Louise Richard: MultiFelt – Histoire de pulls

Projects involving approaches to reusing, recycling, rescuing waste textiles are nothing new, certainly not in terms of student projects where they are recurring theme; however, the number of possible approaches to what will be an ongoing problem no matter how much we reduce our consumption and repair that which we consume, means that there is a near limitless number of such projects. And in many regards the more the merrier; as even those that fall by the wayside can still meaningfully contribute to a very necessary discourse. Thus one should never tire of student textile recycling and reuse projects.

For her graduation project at the Académie royale des Beaux-Arts de Bruxelles – École supérieure des Arts de la Ville de Bruxelles, ARBA-ESA, Louise Richard developed a process for combing locally sourced jumpers too badly damaged to be reused or repaired with local virgin wool to create the MultiFelt of the project’s title, a MultiFelt which can subsequently be used for all those situations when one employs felt. Decorative felt

Amongst the numerous aspects contained in the project that caught our attention we particularly liked the use of local wool, which is what all wool used to be, or at least regional, not a global product of global industry. And wool which, in many regards, once came as by-product from local, regional, sheep who primarily served to satisfy a whole host of other environmental, nutritional and economic purposes. And whose return, and the associated return of more small scale, local farming, we’d argue, would be something very much to be welcomed.

No. We’re not getting all Art Nouveau on you and demanding a return to perceived simpler times. That ain’t possible. Nor did those simpler times exist; but, in developing a novel material, more technically a novel process for producing an existing material, and as we all know an important part of design is developing processes not products, Louise not only allows for a meaningful use of unsavable pullis, a resource that isn’t going to vanish any time soon, but also opens a market for local wool and thereby encourages small, local level, sheep-holding and thus a perspective for smallholders on the edges of cities. And thus enables a strengthening of local economies on the edges of cities, which is good for both those communities and the cities.
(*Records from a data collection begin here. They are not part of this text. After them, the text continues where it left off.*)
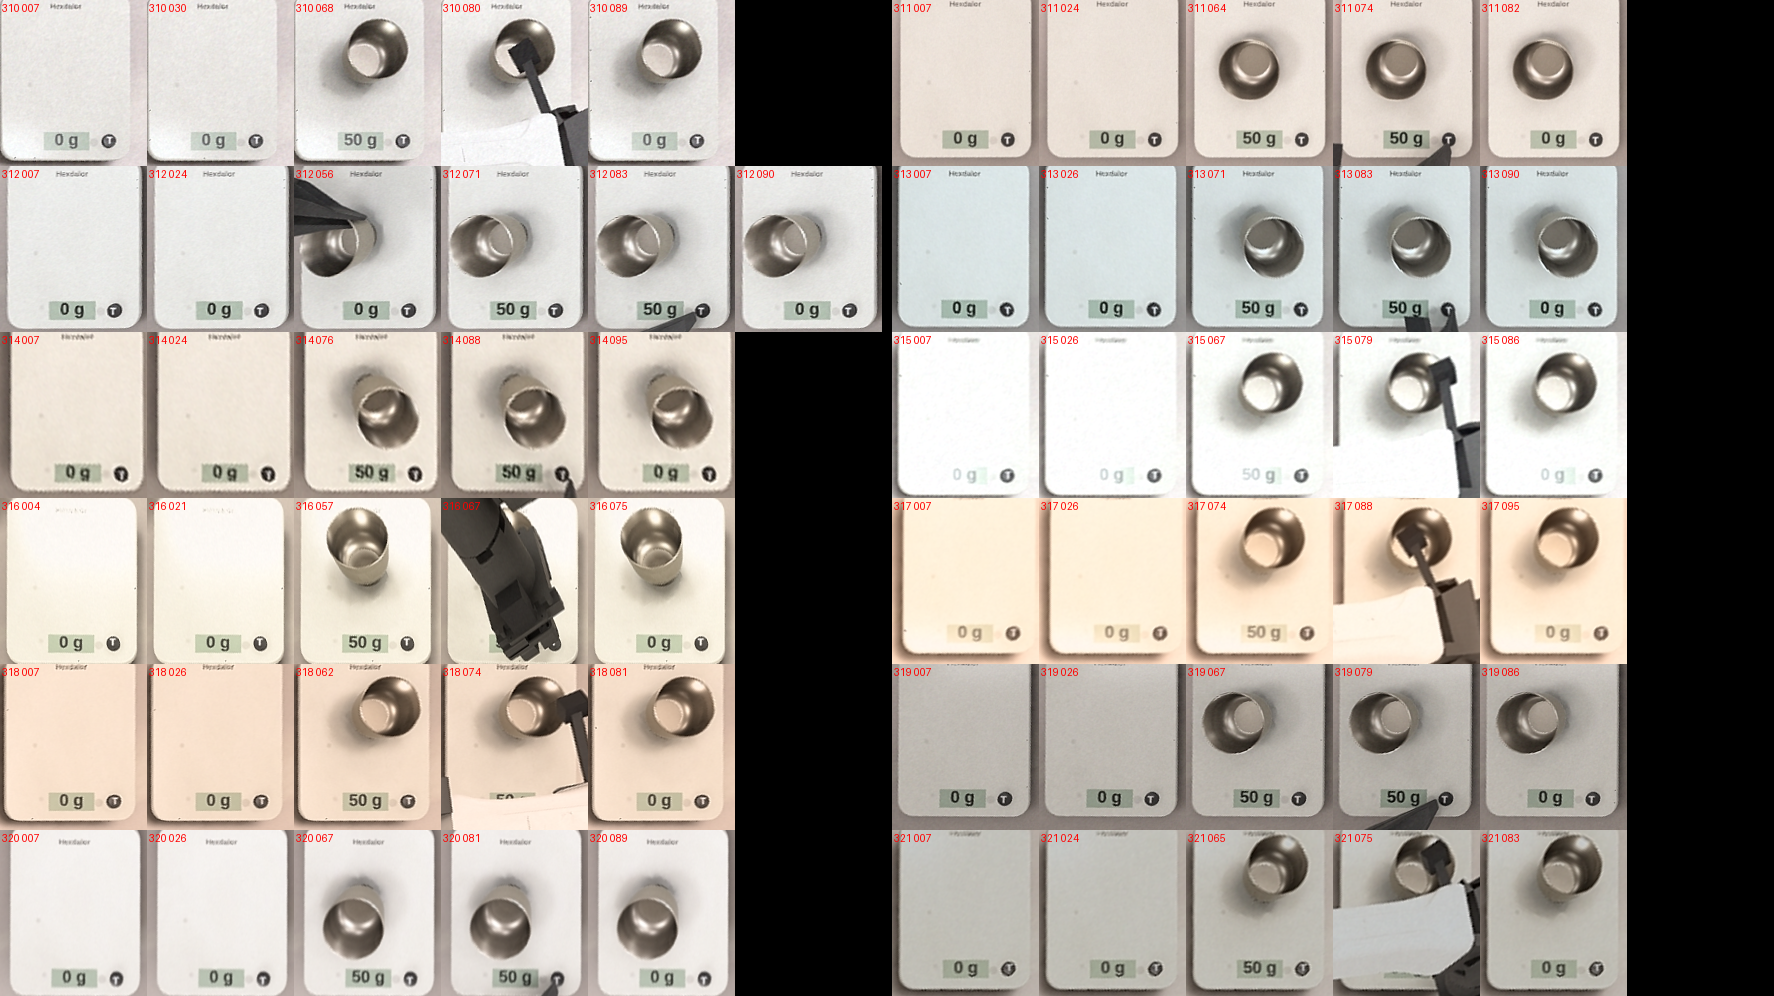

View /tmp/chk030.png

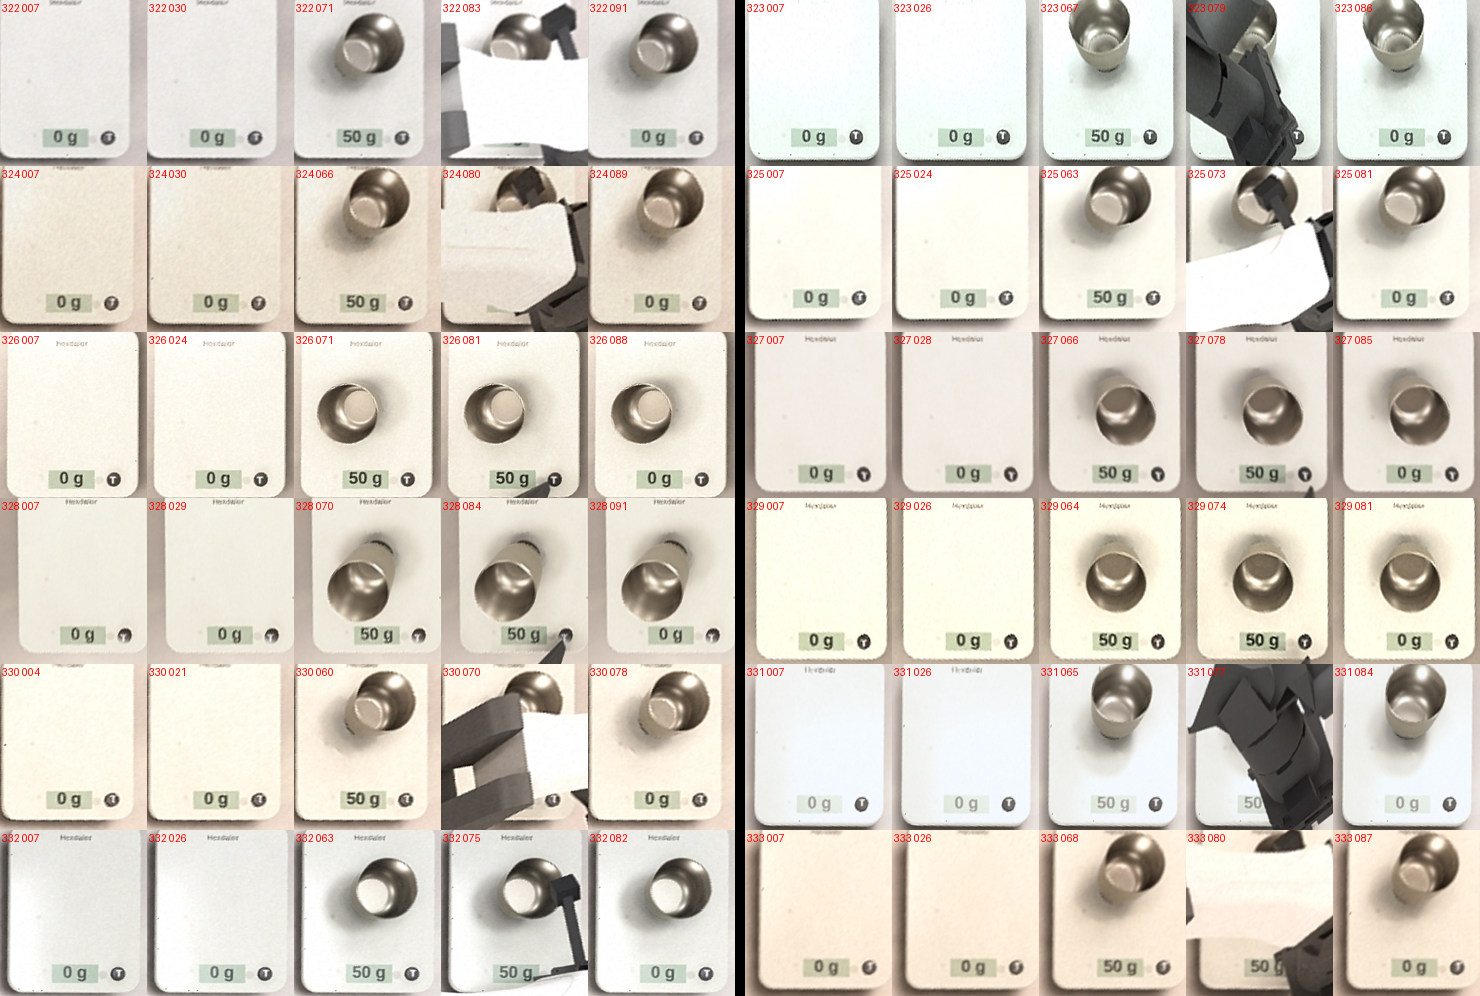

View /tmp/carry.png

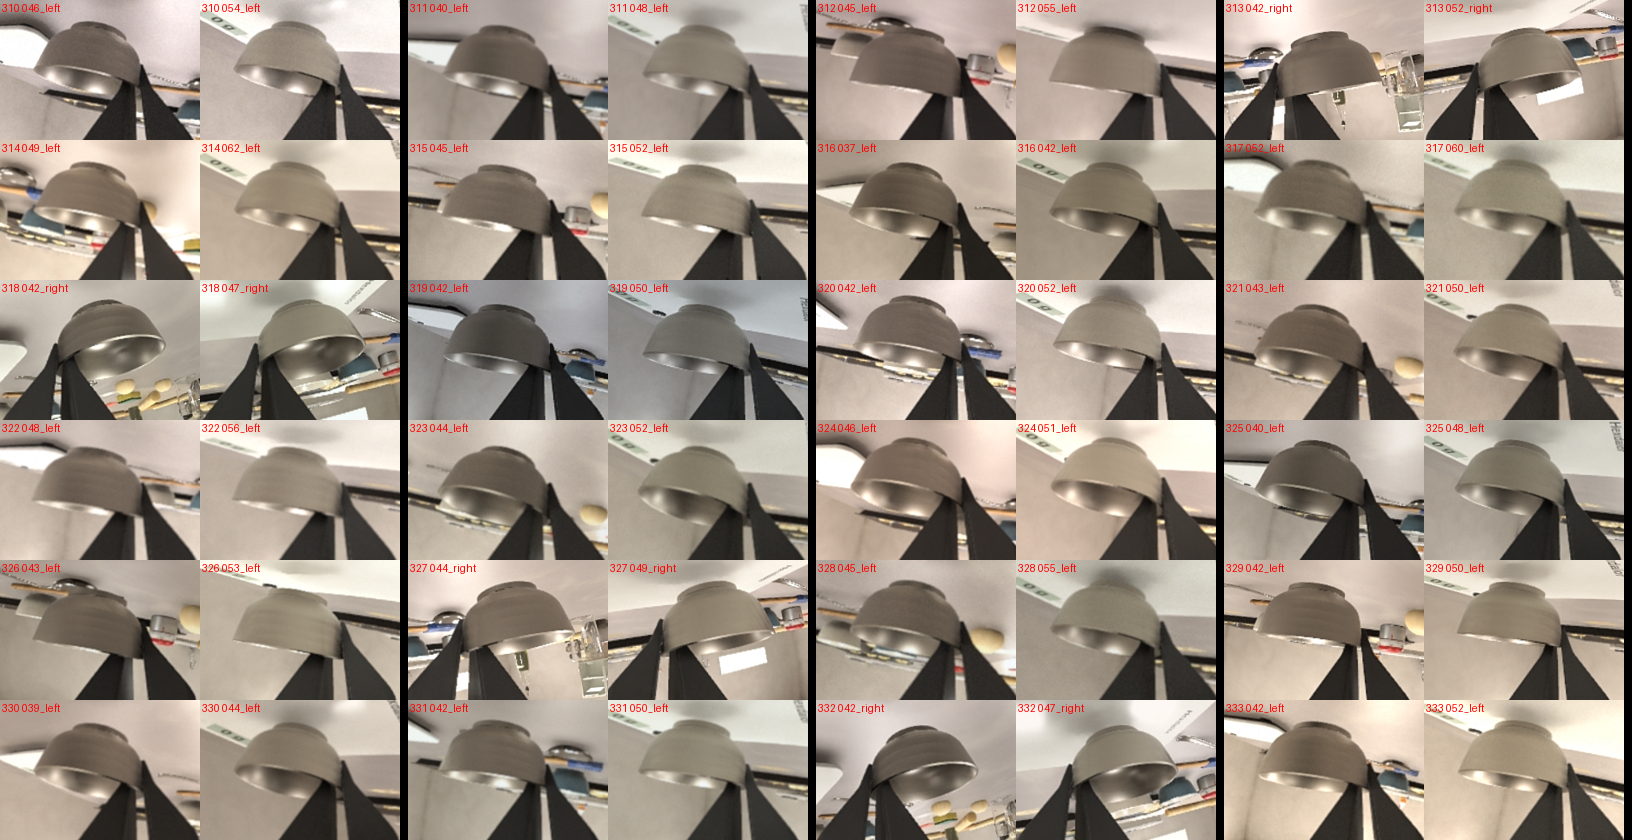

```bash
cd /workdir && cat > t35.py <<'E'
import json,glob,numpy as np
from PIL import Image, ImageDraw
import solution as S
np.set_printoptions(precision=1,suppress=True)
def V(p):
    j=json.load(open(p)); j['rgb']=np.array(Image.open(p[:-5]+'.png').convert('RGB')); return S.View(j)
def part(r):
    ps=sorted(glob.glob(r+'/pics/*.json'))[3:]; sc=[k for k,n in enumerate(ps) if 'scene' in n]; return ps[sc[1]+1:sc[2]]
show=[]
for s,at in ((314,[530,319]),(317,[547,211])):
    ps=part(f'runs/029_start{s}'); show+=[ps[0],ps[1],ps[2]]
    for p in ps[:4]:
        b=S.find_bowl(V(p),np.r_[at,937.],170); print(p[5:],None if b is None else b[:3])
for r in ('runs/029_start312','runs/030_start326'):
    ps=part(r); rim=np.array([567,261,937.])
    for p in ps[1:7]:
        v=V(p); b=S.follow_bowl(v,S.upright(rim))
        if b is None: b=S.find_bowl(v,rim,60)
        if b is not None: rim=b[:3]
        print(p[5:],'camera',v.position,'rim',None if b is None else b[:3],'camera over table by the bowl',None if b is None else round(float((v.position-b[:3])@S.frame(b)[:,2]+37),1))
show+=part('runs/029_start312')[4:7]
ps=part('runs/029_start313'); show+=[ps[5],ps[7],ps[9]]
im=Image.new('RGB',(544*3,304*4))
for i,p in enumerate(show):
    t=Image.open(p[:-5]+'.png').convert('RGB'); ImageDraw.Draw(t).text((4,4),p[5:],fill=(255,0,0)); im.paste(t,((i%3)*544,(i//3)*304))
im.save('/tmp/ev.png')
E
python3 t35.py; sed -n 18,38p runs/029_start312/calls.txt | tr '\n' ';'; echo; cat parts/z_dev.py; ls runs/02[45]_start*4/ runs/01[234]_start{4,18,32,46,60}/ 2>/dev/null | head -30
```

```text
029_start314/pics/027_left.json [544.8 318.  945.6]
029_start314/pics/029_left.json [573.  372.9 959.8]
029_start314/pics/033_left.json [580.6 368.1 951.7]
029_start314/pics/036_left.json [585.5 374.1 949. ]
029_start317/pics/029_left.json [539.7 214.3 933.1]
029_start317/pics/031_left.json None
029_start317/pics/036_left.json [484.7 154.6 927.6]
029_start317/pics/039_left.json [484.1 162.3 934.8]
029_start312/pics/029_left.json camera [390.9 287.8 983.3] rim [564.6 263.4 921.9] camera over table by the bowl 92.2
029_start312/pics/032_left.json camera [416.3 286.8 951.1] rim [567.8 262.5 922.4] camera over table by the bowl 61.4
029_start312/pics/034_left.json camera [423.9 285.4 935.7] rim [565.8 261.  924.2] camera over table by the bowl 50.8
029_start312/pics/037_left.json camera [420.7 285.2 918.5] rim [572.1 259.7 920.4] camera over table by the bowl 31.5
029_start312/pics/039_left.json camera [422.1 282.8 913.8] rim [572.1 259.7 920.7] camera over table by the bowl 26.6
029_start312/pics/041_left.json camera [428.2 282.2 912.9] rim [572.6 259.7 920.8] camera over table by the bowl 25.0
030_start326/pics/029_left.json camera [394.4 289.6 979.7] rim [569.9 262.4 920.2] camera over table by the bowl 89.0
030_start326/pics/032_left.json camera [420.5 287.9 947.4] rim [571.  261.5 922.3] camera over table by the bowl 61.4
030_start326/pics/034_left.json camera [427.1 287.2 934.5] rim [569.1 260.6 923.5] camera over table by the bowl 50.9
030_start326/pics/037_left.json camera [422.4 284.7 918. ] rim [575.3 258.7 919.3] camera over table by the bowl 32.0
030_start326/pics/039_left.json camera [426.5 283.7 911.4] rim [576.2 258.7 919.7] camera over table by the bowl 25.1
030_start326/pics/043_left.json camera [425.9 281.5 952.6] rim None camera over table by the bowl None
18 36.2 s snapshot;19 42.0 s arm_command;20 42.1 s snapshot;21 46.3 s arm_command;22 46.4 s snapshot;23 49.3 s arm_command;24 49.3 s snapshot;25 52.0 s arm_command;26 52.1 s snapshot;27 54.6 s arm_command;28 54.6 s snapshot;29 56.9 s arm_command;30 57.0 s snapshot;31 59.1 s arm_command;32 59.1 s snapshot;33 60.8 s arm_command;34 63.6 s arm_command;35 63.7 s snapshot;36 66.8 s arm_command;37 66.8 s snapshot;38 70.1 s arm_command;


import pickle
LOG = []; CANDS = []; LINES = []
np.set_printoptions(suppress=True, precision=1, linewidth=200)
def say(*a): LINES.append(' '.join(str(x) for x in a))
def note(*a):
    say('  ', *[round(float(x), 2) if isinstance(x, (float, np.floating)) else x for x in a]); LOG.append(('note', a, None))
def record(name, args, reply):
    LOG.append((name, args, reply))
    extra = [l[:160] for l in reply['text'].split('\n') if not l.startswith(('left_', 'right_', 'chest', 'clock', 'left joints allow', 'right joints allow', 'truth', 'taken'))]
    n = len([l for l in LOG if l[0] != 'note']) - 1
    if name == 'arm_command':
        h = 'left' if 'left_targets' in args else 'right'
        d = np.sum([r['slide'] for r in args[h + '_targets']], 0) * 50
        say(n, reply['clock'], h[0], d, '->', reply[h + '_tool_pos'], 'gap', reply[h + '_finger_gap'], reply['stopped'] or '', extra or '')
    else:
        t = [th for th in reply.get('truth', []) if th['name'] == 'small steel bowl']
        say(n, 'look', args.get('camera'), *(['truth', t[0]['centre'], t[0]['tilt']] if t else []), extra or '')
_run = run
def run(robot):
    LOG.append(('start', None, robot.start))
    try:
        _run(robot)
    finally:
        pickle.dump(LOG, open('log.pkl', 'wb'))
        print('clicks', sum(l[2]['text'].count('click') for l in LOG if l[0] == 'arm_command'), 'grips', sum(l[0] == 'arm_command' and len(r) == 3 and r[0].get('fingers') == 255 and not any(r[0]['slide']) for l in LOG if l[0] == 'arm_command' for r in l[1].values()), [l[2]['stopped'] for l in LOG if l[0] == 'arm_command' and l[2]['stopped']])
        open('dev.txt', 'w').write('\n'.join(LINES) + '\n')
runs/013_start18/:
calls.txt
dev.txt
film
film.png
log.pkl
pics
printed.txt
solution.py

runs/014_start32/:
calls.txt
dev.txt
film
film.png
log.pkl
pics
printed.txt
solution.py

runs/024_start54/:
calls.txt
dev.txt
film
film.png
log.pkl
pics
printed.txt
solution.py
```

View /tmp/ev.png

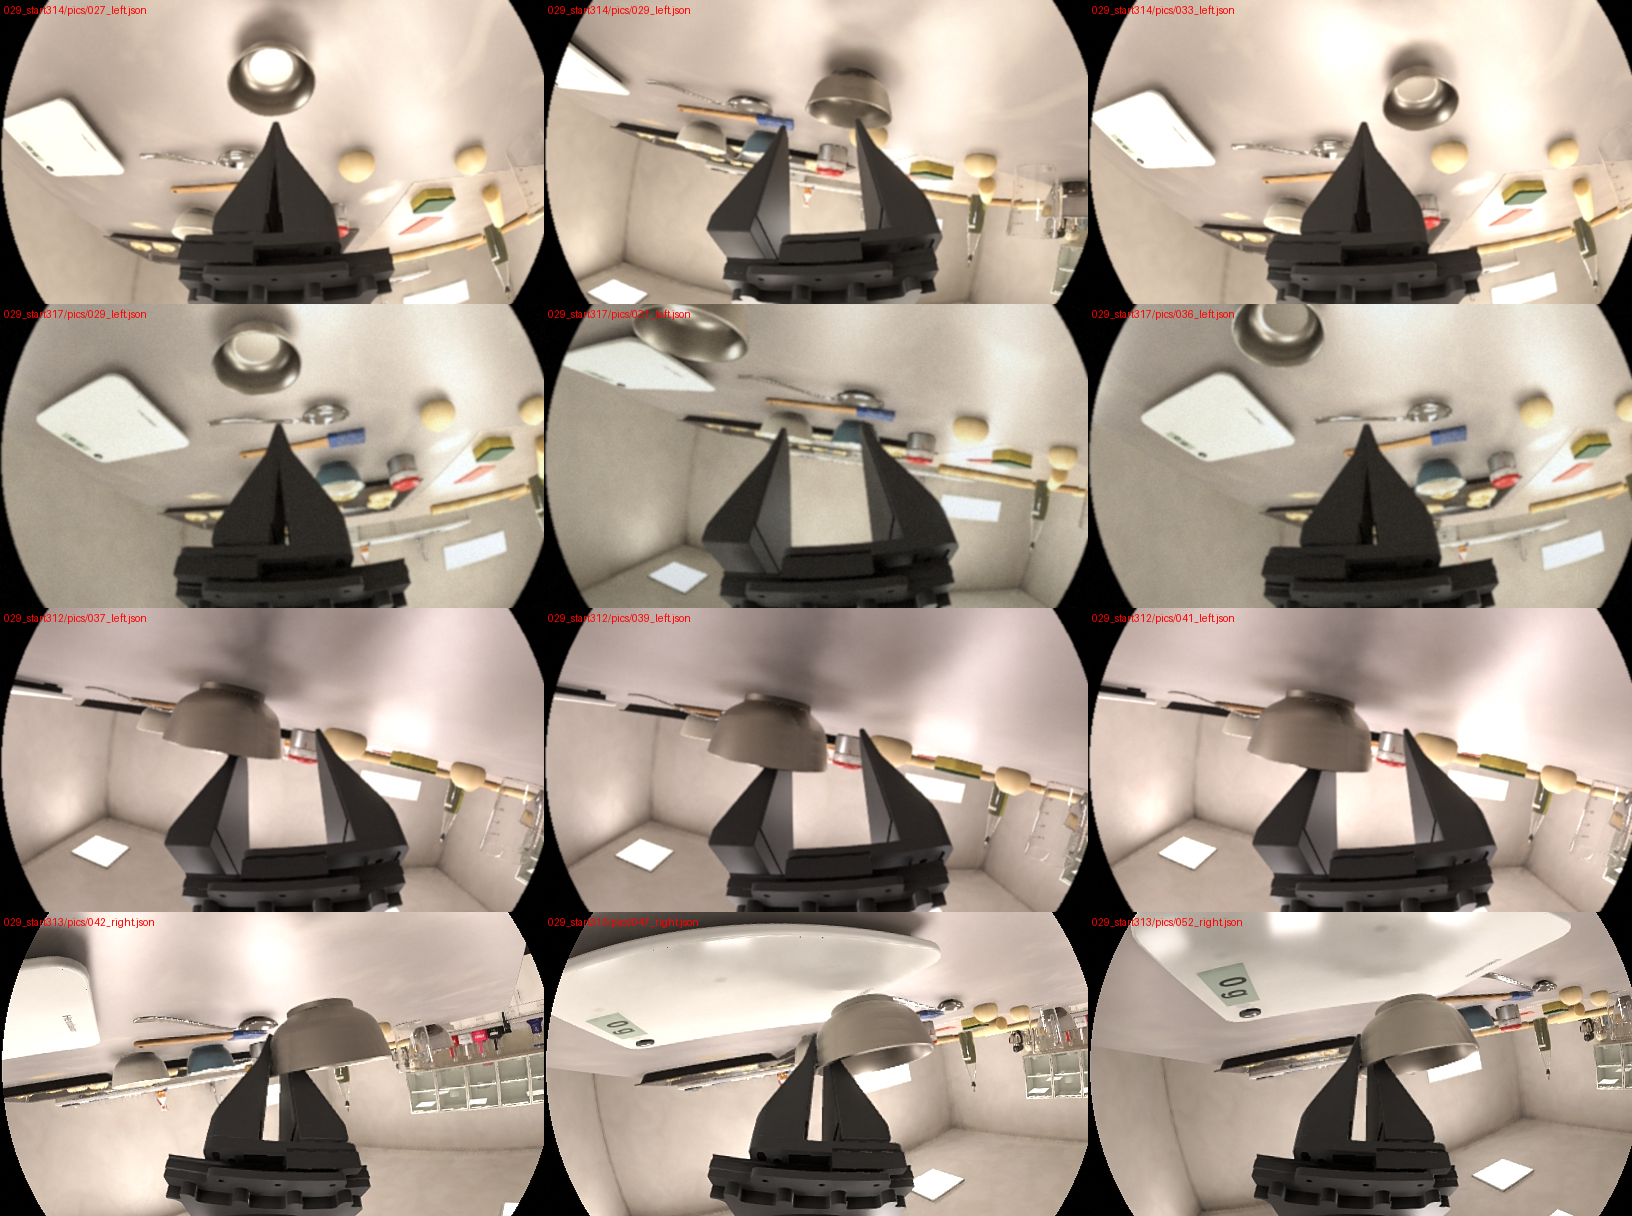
Or put another way,  MultiFelt is also a very nice illustration of an argument that says any future oriented strategy out of our current environmental and ecological malaises needs to be based on lo-cost, lo-tech, local production, something we’re much better placed to exploit today than we were two or three generations ago. Or 100 years ago. What we need however are appropriate and meaningful novel materials and processes

And thus as a project MultiFelt is also a nice reminder that textile design isn’t (just) about creating pretty artistic patterns.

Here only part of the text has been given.